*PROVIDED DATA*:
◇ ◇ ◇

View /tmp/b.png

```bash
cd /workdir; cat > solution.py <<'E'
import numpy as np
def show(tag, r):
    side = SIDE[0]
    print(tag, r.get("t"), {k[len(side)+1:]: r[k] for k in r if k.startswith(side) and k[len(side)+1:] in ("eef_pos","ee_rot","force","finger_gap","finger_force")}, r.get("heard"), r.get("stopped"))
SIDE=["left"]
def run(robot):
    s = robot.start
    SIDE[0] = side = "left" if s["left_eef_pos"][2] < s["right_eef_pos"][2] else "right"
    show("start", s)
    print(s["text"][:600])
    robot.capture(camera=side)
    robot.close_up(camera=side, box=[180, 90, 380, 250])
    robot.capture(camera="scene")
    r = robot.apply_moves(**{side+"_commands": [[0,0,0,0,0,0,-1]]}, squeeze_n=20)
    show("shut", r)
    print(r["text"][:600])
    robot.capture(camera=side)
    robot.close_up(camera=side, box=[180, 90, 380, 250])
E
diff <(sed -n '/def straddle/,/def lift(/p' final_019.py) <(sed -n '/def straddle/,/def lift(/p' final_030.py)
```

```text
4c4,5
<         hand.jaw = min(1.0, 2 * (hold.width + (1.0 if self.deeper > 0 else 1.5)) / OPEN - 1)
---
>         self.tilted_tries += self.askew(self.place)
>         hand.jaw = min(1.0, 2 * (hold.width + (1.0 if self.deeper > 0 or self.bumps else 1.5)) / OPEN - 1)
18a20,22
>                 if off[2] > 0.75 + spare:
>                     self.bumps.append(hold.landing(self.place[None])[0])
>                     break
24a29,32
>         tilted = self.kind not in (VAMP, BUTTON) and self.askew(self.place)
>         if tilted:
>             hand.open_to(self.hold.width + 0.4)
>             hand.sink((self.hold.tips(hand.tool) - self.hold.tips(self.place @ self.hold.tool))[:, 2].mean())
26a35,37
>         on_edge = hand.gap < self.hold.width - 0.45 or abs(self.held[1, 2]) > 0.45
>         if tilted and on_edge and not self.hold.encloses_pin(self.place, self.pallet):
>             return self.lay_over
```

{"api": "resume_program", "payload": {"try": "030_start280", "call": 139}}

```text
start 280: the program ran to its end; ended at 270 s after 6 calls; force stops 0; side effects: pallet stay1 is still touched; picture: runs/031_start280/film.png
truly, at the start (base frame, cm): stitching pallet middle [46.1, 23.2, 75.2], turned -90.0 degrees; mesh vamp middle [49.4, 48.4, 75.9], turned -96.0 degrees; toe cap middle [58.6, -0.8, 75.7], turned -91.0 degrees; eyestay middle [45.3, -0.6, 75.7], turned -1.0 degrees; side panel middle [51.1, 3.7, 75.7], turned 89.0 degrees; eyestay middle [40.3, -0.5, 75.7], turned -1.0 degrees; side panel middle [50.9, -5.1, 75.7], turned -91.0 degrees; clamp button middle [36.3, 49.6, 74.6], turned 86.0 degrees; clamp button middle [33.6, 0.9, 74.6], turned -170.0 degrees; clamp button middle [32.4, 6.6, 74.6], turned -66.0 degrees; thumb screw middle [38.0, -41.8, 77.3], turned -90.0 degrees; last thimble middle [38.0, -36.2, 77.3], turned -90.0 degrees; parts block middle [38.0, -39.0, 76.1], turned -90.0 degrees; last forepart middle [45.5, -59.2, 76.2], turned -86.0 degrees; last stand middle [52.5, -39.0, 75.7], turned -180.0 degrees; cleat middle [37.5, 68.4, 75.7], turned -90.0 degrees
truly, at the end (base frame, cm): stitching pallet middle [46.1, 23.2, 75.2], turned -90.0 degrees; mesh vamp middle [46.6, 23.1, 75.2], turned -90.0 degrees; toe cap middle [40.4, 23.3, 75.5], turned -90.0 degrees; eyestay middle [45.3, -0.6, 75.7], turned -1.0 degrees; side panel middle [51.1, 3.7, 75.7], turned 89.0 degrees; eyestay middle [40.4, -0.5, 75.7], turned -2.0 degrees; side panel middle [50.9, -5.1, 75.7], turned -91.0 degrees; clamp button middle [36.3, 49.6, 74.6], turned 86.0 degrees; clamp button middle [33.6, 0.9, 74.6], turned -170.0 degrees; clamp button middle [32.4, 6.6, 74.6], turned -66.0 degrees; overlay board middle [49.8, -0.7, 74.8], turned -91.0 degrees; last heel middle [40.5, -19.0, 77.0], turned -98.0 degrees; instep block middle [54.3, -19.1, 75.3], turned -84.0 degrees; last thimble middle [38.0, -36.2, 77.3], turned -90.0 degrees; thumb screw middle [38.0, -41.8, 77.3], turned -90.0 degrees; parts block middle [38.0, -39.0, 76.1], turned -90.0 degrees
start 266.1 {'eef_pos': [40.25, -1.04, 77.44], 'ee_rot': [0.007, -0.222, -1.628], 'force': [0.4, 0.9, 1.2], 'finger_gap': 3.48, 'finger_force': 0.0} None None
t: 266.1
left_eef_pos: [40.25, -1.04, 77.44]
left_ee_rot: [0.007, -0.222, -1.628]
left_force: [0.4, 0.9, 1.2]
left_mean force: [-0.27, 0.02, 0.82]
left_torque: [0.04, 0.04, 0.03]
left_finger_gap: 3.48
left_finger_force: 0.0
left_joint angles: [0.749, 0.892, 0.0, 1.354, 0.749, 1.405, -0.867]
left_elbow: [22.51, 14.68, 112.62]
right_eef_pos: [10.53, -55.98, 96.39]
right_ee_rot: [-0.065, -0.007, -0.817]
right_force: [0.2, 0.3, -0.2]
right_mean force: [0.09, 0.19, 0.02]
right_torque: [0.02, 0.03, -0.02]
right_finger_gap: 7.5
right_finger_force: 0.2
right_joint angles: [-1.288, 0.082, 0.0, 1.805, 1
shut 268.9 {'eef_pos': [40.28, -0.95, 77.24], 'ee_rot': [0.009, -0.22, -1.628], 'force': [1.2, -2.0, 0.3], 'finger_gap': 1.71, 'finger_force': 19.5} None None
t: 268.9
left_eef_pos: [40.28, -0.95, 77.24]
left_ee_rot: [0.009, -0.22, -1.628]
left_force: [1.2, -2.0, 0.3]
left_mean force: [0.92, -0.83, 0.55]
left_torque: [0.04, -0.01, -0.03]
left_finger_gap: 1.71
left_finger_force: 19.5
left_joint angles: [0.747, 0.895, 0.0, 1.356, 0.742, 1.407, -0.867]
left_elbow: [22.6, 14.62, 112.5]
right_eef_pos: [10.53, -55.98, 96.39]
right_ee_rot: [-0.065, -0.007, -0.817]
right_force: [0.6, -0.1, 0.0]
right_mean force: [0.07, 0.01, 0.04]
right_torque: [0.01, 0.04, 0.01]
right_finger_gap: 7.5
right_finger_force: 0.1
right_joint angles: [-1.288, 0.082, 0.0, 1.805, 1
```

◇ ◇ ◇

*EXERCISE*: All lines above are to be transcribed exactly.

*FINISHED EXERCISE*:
View /tmp/b.png

```bash
cd /workdir; cat > solution.py <<'E'
import numpy as np
def show(tag, r):
    side = SIDE[0]
    print(tag, r.get("t"), {k[len(side)+1:]: r[k] for k in r if k.startswith(side) and k[len(side)+1:] in ("eef_pos","ee_rot","force","finger_gap","finger_force")}, r.get("heard"), r.get("stopped"))
SIDE=["left"]
def run(robot):
    s = robot.start
    SIDE[0] = side = "left" if s["left_eef_pos"][2] < s["right_eef_pos"][2] else "right"
    show("start", s)
    print(s["text"][:600])
    robot.capture(camera=side)
    robot.close_up(camera=side, box=[180, 90, 380, 250])
    robot.capture(camera="scene")
    r = robot.apply_moves(**{side+"_commands": [[0,0,0,0,0,0,-1]]}, squeeze_n=20)
    show("shut", r)
    print(r["text"][:600])
    robot.capture(camera=side)
    robot.close_up(camera=side, box=[180, 90, 380, 250])
E
diff <(sed -n '/def straddle/,/def lift(/p' final_019.py) <(sed -n '/def straddle/,/def lift(/p' final_030.py)
```

```text
4c4,5
<         hand.jaw = min(1.0, 2 * (hold.width + (1.0 if self.deeper > 0 else 1.5)) / OPEN - 1)
---
>         self.tilted_tries += self.askew(self.place)
>         hand.jaw = min(1.0, 2 * (hold.width + (1.0 if self.deeper > 0 or self.bumps else 1.5)) / OPEN - 1)
18a20,22
>                 if off[2] > 0.75 + spare:
>                     self.bumps.append(hold.landing(self.place[None])[0])
>                     break
24a29,32
>         tilted = self.kind not in (VAMP, BUTTON) and self.askew(self.place)
>         if tilted:
>             hand.open_to(self.hold.width + 0.4)
>             hand.sink((self.hold.tips(hand.tool) - self.hold.tips(self.place @ self.hold.tool))[:, 2].mean())
26a35,37
>         on_edge = hand.gap < self.hold.width - 0.45 or abs(self.held[1, 2]) > 0.45
>         if tilted and on_edge and not self.hold.encloses_pin(self.place, self.pallet):
>             return self.lay_over
```

{"api": "resume_program", "payload": {"try": "030_start280", "call": 139}}

```text
start 280: the program ran to its end; ended at 270 s after 6 calls; force stops 0; side effects: pallet stay1 is still touched; picture: runs/031_start280/film.png
truly, at the start (base frame, cm): stitching pallet middle [46.1, 23.2, 75.2], turned -90.0 degrees; mesh vamp middle [49.4, 48.4, 75.9], turned -96.0 degrees; toe cap middle [58.6, -0.8, 75.7], turned -91.0 degrees; eyestay middle [45.3, -0.6, 75.7], turned -1.0 degrees; side panel middle [51.1, 3.7, 75.7], turned 89.0 degrees; eyestay middle [40.3, -0.5, 75.7], turned -1.0 degrees; side panel middle [50.9, -5.1, 75.7], turned -91.0 degrees; clamp button middle [36.3, 49.6, 74.6], turned 86.0 degrees; clamp button middle [33.6, 0.9, 74.6], turned -170.0 degrees; clamp button middle [32.4, 6.6, 74.6], turned -66.0 degrees; thumb screw middle [38.0, -41.8, 77.3], turned -90.0 degrees; last thimble middle [38.0, -36.2, 77.3], turned -90.0 degrees; parts block middle [38.0, -39.0, 76.1], turned -90.0 degrees; last forepart middle [45.5, -59.2, 76.2], turned -86.0 degrees; last stand middle [52.5, -39.0, 75.7], turned -180.0 degrees; cleat middle [37.5, 68.4, 75.7], turned -90.0 degrees
truly, at the end (base frame, cm): stitching pallet middle [46.1, 23.2, 75.2], turned -90.0 degrees; mesh vamp middle [46.6, 23.1, 75.2], turned -90.0 degrees; toe cap middle [40.4, 23.3, 75.5], turned -90.0 degrees; eyestay middle [45.3, -0.6, 75.7], turned -1.0 degrees; side panel middle [51.1, 3.7, 75.7], turned 89.0 degrees; eyestay middle [40.4, -0.5, 75.7], turned -2.0 degrees; side panel middle [50.9, -5.1, 75.7], turned -91.0 degrees; clamp button middle [36.3, 49.6, 74.6], turned 86.0 degrees; clamp button middle [33.6, 0.9, 74.6], turned -170.0 degrees; clamp button middle [32.4, 6.6, 74.6], turned -66.0 degrees; overlay board middle [49.8, -0.7, 74.8], turned -91.0 degrees; last heel middle [40.5, -19.0, 77.0], turned -98.0 degrees; instep block middle [54.3, -19.1, 75.3], turned -84.0 degrees; last thimble middle [38.0, -36.2, 77.3], turned -90.0 degrees; thumb screw middle [38.0, -41.8, 77.3], turned -90.0 degrees; parts block middle [38.0, -39.0, 76.1], turned -90.0 degrees
start 266.1 {'eef_pos': [40.25, -1.04, 77.44], 'ee_rot': [0.007, -0.222, -1.628], 'force': [0.4, 0.9, 1.2], 'finger_gap': 3.48, 'finger_force': 0.0} None None
t: 266.1
left_eef_pos: [40.25, -1.04, 77.44]
left_ee_rot: [0.007, -0.222, -1.628]
left_force: [0.4, 0.9, 1.2]
left_mean force: [-0.27, 0.02, 0.82]
left_torque: [0.04, 0.04, 0.03]
left_finger_gap: 3.48
left_finger_force: 0.0
left_joint angles: [0.749, 0.892, 0.0, 1.354, 0.749, 1.405, -0.867]
left_elbow: [22.51, 14.68, 112.62]
right_eef_pos: [10.53, -55.98, 96.39]
right_ee_rot: [-0.065, -0.007, -0.817]
right_force: [0.2, 0.3, -0.2]
right_mean force: [0.09, 0.19, 0.02]
right_torque: [0.02, 0.03, -0.02]
right_finger_gap: 7.5
right_finger_force: 0.2
right_joint angles: [-1.288, 0.082, 0.0, 1.805, 1
shut 268.9 {'eef_pos': [40.28, -0.95, 77.24], 'ee_rot': [0.009, -0.22, -1.628], 'force': [1.2, -2.0, 0.3], 'finger_gap': 1.71, 'finger_force': 19.5} None None
t: 268.9
left_eef_pos: [40.28, -0.95, 77.24]
left_ee_rot: [0.009, -0.22, -1.628]
left_force: [1.2, -2.0, 0.3]
left_mean force: [0.92, -0.83, 0.55]
left_torque: [0.04, -0.01, -0.03]
left_finger_gap: 1.71
left_finger_force: 19.5
left_joint angles: [0.747, 0.895, 0.0, 1.356, 0.742, 1.407, -0.867]
left_elbow: [22.6, 14.62, 112.5]
right_eef_pos: [10.53, -55.98, 96.39]
right_ee_rot: [-0.065, -0.007, -0.817]
right_force: [0.6, -0.1, 0.0]
right_mean force: [0.07, 0.01, 0.04]
right_torque: [0.01, 0.04, 0.01]
right_finger_gap: 7.5
right_finger_force: 0.1
right_joint angles: [-1.288, 0.082, 0.0, 1.805, 1
```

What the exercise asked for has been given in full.